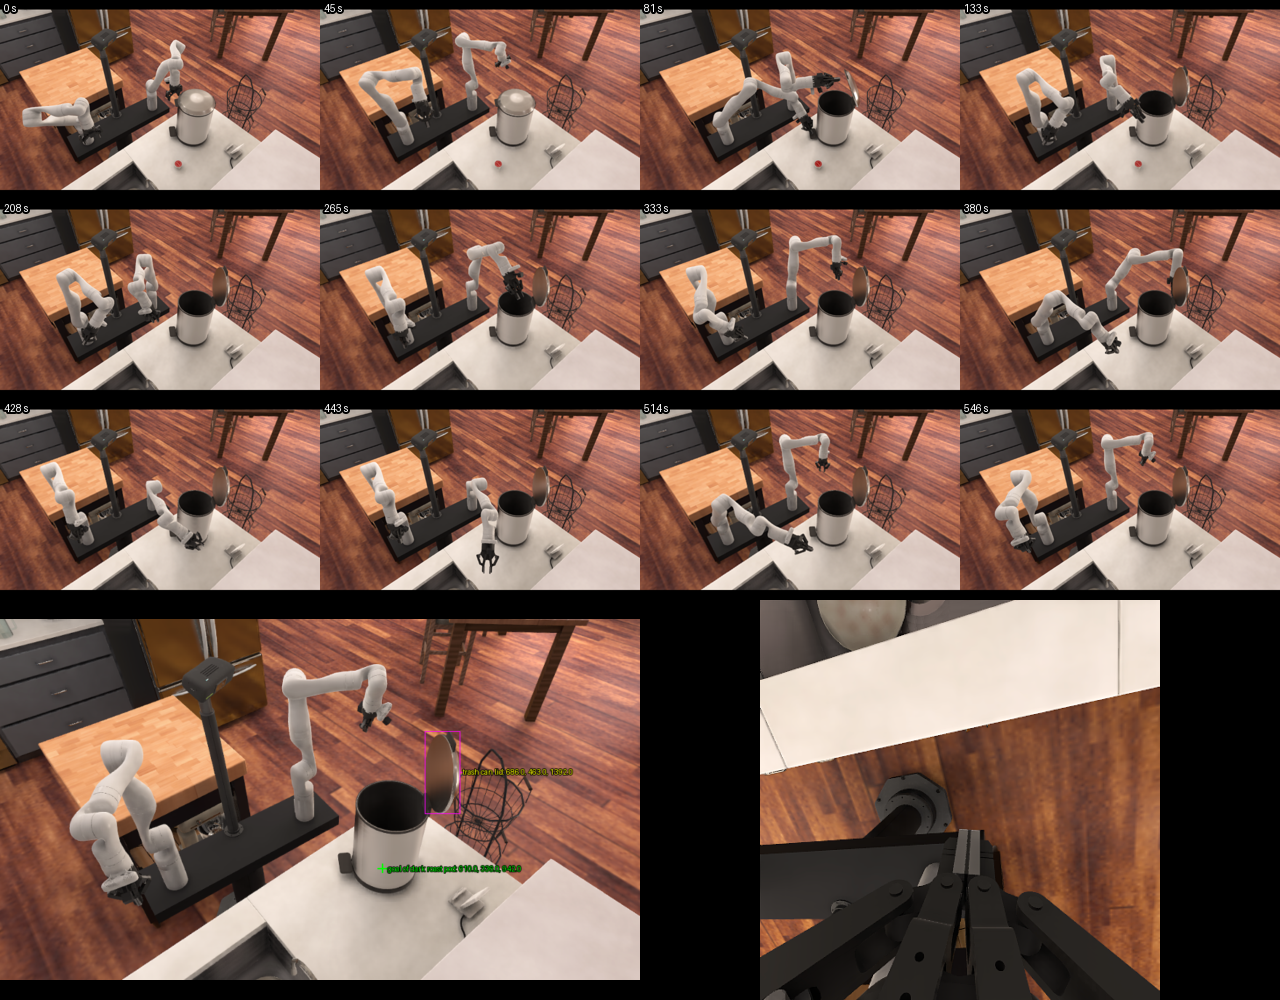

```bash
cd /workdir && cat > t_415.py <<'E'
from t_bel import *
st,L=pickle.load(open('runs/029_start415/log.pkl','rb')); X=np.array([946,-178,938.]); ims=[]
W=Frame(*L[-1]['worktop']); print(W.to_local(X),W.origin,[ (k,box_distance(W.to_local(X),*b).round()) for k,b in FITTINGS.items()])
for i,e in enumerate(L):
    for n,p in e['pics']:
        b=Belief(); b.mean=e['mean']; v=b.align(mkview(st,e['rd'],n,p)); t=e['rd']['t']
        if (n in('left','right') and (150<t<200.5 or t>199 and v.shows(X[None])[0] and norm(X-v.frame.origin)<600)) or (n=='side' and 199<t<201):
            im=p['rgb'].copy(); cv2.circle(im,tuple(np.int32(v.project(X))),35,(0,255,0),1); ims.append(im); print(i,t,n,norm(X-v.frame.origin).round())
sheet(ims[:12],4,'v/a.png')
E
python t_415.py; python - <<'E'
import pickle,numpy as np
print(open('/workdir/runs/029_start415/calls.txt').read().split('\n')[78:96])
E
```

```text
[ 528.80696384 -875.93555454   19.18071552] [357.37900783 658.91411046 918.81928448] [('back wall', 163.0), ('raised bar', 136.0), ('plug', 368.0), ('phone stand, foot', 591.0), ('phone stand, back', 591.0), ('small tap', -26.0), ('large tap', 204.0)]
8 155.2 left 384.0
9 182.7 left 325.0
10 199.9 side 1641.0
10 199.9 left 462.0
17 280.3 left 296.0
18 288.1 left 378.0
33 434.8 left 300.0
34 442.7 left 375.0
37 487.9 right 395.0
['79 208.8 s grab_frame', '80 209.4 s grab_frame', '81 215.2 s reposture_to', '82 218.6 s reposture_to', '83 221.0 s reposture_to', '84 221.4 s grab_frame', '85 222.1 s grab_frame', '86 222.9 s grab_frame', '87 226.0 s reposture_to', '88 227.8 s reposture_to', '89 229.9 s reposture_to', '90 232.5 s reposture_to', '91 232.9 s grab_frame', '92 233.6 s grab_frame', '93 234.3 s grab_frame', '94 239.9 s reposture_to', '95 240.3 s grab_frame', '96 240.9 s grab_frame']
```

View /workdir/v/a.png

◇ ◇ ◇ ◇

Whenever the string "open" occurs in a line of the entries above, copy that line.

st,L=pickle.load(open('runs/029_start415/log.pkl','rb')); X=np.array([946,-178,938.]); ims=[]
print(open('/workdir/runs/029_start415/calls.txt').read().split('\n')[78:96])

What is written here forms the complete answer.